Written by Brad Phillips @MrMediaTraining on March 31, 2014 – 12:02 am

Last summer, media critic Jay Rosen announced he would no longer criticize CNN. “As of today, I have retired from criticism of CNN for falling short of some sort of journalistic standard that news providers should maintain. That activity no longer makes sense.”

Rosen argued that since CNN no longer holds itself to news standards, it would be pointless to do so himself.

I agreed with much of his premise at the time, but wasn’t ready to give up on my former employer quite yet (I worked at CNN from 1999-2001). I cherish the role that CNN should be playing—a straight-up-the-middle news outlet—and wanted to believe that the network would eventually wander back to its roots.

Instead, with its saturation coverage of Malaysia Airlines Flight 370, CNN has taken a giant step backward in its evolution from well-respected news outlet to The Jerry Springer Show.

Don Lemon Black Hole

The coverage reached its nadir during Don Lemon’s newscasts. First, Mr. Lemon speculated that the supernatural could be responsible for the plane’s disappearance:

“Especially today, on a day when we deal with the supernatural, we go to church, the supernatural power of God. You deal with all of that. People are saying to me, why aren’t you talking about the possibility—and I’m just putting it out there—that something odd happened to this plane, something beyond our understanding?”

Next, he wondered whether a black hole could have somehow sucked the plane out of the universe, a suggestion his guest batted down immediately.
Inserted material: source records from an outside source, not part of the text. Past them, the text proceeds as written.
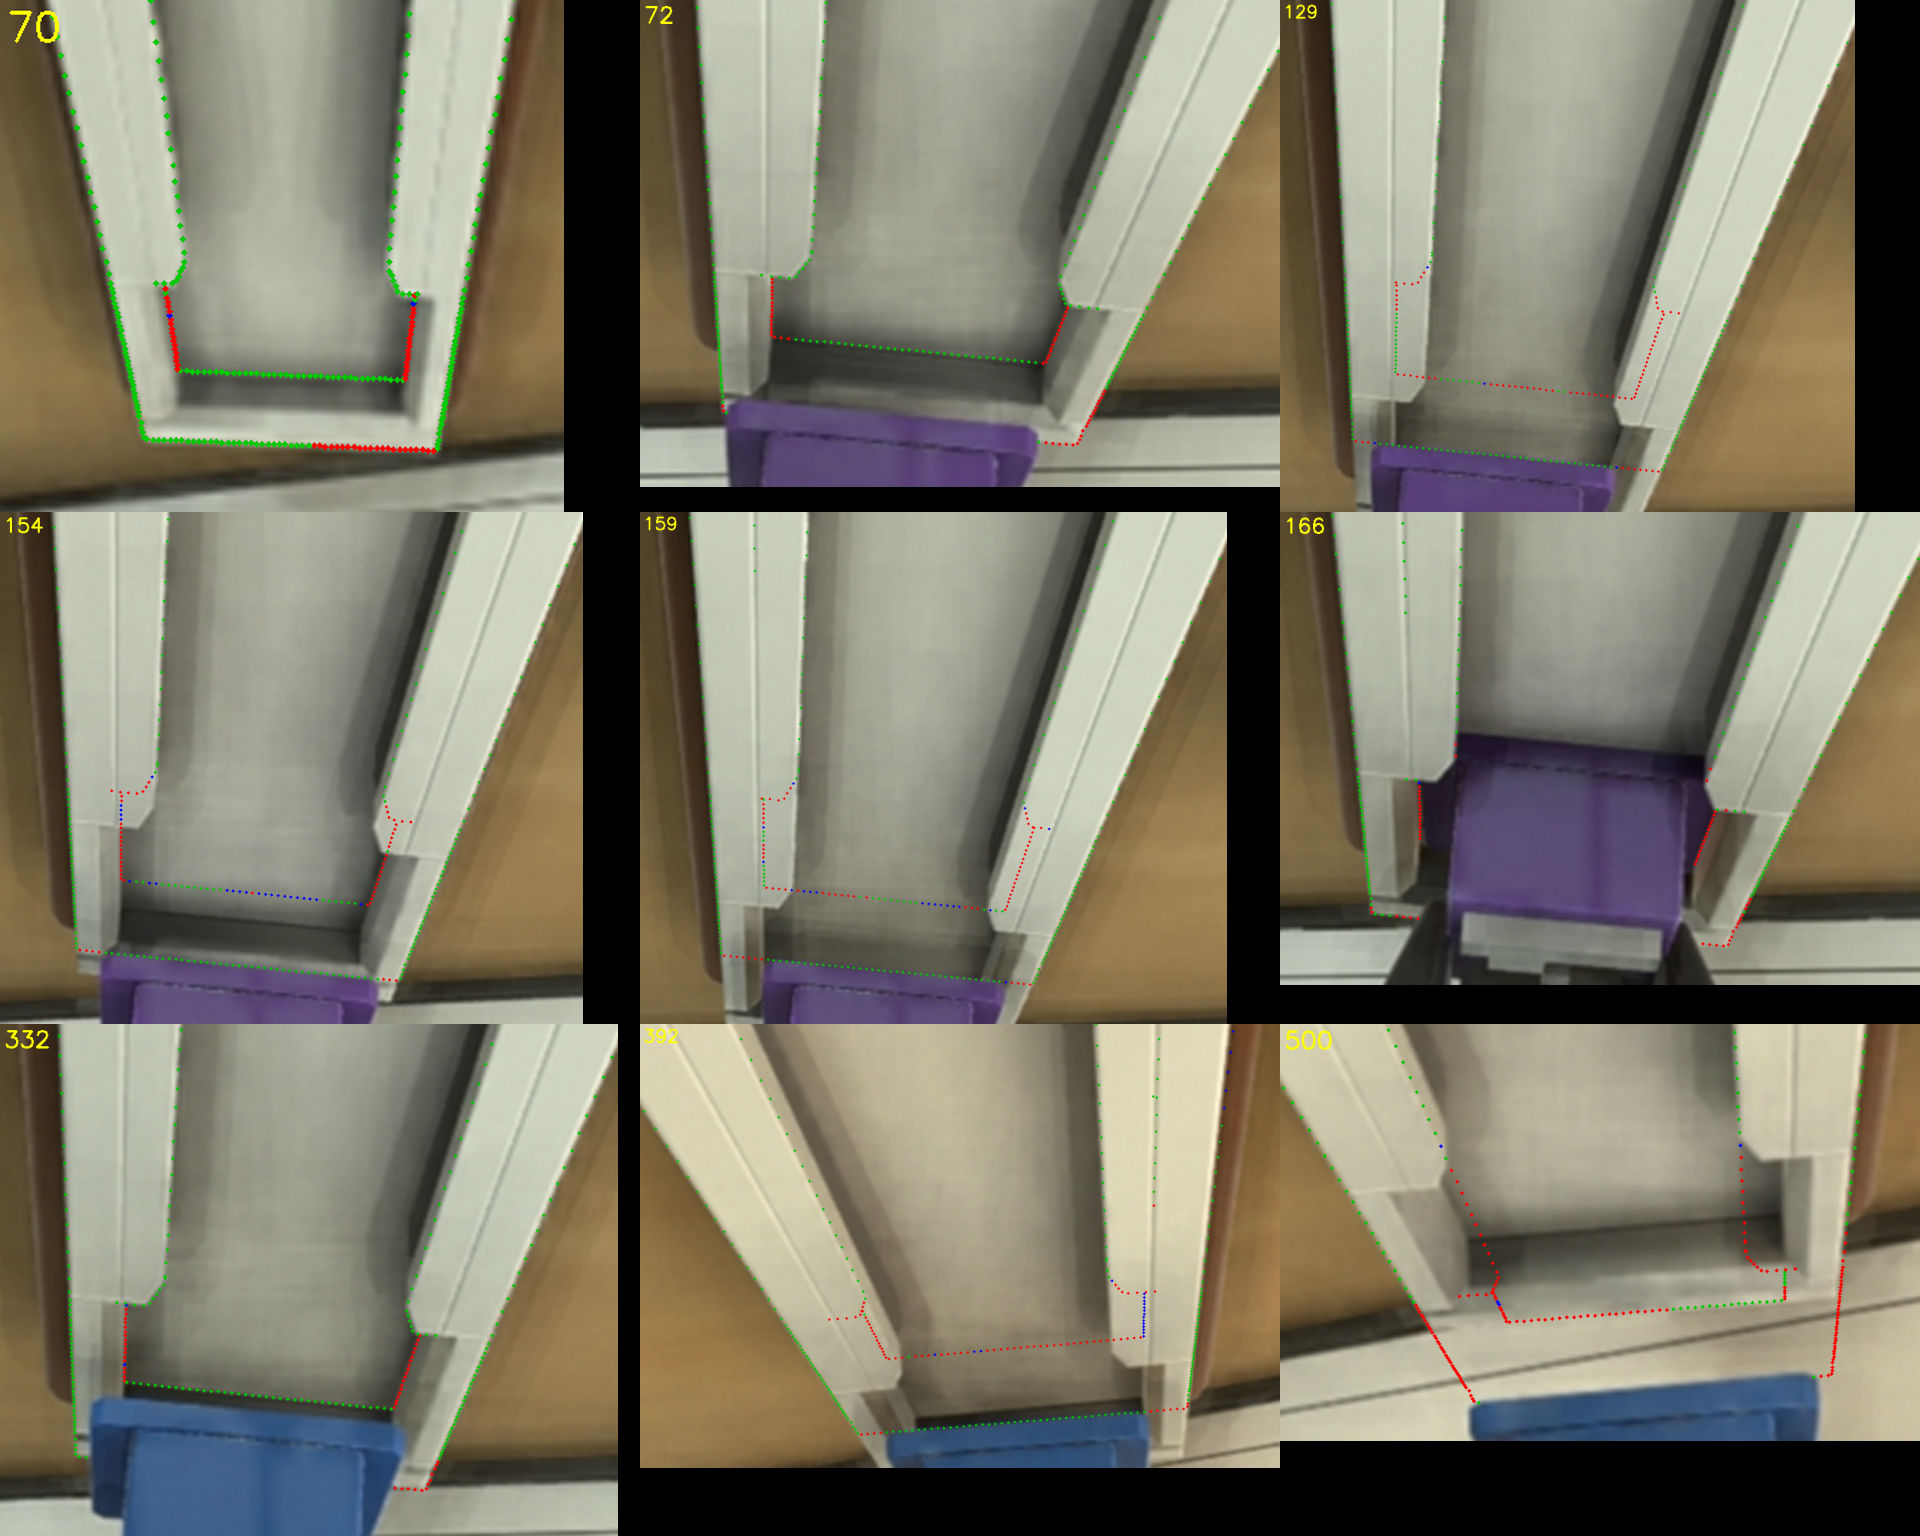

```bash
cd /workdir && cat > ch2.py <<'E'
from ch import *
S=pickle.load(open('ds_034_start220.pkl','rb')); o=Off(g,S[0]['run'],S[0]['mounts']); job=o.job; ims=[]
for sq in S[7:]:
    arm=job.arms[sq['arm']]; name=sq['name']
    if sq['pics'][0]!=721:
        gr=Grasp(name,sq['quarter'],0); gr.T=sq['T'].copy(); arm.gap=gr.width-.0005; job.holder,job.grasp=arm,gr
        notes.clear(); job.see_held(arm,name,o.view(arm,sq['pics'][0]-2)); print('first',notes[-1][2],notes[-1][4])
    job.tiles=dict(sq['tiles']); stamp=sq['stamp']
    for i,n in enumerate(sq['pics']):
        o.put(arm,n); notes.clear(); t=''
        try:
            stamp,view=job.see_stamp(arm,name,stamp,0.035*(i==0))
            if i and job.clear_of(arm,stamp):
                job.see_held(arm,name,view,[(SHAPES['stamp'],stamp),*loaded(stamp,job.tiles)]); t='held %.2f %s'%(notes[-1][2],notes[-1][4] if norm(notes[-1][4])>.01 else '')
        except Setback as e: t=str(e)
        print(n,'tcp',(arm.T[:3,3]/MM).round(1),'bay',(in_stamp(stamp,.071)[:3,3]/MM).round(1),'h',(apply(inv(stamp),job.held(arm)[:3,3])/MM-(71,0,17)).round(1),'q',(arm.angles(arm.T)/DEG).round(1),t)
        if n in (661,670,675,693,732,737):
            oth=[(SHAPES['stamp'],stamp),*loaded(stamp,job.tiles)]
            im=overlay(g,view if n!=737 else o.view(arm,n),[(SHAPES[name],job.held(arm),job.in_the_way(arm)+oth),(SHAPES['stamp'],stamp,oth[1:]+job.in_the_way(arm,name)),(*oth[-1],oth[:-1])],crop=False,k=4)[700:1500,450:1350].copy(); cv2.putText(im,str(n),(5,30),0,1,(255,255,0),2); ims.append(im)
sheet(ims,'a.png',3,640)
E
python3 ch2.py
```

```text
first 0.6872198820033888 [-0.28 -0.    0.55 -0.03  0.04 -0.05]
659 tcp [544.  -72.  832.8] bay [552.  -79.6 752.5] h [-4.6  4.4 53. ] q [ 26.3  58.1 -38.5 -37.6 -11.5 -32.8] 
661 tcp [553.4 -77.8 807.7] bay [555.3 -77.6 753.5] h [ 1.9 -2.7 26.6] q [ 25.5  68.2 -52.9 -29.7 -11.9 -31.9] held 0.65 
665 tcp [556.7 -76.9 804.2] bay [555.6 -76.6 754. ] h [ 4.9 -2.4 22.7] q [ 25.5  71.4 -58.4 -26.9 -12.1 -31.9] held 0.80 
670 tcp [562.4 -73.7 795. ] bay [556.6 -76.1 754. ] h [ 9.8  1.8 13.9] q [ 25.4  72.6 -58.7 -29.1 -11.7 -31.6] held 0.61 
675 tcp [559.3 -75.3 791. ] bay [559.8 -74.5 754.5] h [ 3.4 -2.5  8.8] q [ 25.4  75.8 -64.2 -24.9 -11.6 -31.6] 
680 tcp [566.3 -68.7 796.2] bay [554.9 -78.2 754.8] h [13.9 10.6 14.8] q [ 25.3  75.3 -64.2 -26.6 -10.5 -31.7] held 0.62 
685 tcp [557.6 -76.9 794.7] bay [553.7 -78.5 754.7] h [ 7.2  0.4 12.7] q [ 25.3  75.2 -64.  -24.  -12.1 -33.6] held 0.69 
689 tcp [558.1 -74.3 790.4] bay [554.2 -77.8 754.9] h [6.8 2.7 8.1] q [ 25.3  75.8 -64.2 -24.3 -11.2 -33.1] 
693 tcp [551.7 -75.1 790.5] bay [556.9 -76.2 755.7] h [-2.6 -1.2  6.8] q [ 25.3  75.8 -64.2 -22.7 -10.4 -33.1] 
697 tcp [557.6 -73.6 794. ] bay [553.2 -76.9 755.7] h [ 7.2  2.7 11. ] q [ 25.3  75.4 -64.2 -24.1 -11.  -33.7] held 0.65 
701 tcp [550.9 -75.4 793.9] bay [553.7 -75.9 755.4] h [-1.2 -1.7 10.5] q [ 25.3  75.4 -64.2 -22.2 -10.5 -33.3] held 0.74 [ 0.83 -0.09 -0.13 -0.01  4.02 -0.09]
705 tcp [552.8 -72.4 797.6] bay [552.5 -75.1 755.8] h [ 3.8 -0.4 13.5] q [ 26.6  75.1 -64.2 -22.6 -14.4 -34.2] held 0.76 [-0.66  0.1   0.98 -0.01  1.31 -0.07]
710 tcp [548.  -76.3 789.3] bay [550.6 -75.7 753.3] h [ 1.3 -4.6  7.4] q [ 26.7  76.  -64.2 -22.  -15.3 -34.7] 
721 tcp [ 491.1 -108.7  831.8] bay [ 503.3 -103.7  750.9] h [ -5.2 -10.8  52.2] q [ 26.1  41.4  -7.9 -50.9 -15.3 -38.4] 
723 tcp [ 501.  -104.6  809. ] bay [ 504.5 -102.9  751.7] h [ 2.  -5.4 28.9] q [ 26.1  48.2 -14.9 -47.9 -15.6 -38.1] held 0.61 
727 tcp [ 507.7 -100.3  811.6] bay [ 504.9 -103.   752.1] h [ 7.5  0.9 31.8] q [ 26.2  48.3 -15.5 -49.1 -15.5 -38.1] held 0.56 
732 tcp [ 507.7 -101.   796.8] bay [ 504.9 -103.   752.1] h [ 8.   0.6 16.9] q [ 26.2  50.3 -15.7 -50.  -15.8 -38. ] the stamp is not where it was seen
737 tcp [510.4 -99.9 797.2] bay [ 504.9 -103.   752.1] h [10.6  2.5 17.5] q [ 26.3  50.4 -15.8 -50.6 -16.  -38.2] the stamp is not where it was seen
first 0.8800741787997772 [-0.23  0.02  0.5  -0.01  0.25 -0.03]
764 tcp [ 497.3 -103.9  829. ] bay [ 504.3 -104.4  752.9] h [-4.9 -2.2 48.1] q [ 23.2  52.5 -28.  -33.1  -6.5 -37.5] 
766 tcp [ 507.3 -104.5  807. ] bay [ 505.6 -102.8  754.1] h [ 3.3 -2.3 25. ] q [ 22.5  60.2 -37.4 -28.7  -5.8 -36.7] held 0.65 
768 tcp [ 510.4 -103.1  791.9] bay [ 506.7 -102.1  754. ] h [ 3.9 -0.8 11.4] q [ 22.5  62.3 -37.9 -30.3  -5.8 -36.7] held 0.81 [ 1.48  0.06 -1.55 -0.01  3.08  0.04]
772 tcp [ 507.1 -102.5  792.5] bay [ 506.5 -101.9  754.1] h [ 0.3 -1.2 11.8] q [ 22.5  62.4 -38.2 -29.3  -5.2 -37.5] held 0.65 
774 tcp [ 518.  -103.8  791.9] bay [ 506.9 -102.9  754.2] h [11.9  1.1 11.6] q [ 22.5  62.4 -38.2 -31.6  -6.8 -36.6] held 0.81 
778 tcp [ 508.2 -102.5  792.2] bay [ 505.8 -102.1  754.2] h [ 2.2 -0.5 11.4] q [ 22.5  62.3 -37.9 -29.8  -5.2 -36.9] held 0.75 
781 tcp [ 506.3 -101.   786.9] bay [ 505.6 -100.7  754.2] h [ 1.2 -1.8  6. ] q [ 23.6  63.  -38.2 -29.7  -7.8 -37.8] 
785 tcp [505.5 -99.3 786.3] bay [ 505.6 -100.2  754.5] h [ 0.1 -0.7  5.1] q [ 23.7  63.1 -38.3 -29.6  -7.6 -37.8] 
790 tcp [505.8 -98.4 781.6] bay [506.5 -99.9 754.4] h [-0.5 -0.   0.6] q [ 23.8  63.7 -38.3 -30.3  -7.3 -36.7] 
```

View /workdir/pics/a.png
Not to be outdone, CNN’s sister network, CNN Headline News, hosted a psychic who said she doesn’t like to rely on facts (the passengers are alive, she claimed).

CNN Headline News Psychics

Psychics. Black holes. Supernatural forces. Baseless speculation. This is CNN.

As atrocious as CNN’s coverage has been, the network’s ratings are up. That prompted Piers Morgan’s executive producer to tweet this:

Jonathan Wald Tweet

Wald appears to be conflating popularity with quality. That’s like saying McDonald’s sells the best burgers since it sells the most hamburgers. No, quality and popularity aren’t inextricably linked. Wald’s suggestion otherwise offers a discouraging view into the network’s ends-justify-the-means approach to news.

Yes, CNN still has some quality journalists working for the network, some of whom are friends and former colleagues. But that misses the point. The network is only as good as its least responsible programming, of which there’s an intolerable amount.

Like Jay Rosen before me, I’m tired of expecting more from the network. I’m choosing to click away and find my news in places that exercise more journalistic restraint. I’m just sad that the once-respected 24-hour news network has become little more than a 24-hour network.

Jon Stewart’s takedown of the shameful cable news coverage of Malaysia Air 370 is worth watching.

What are your thoughts about CNN’s programming? Please leave your views in the comments section below.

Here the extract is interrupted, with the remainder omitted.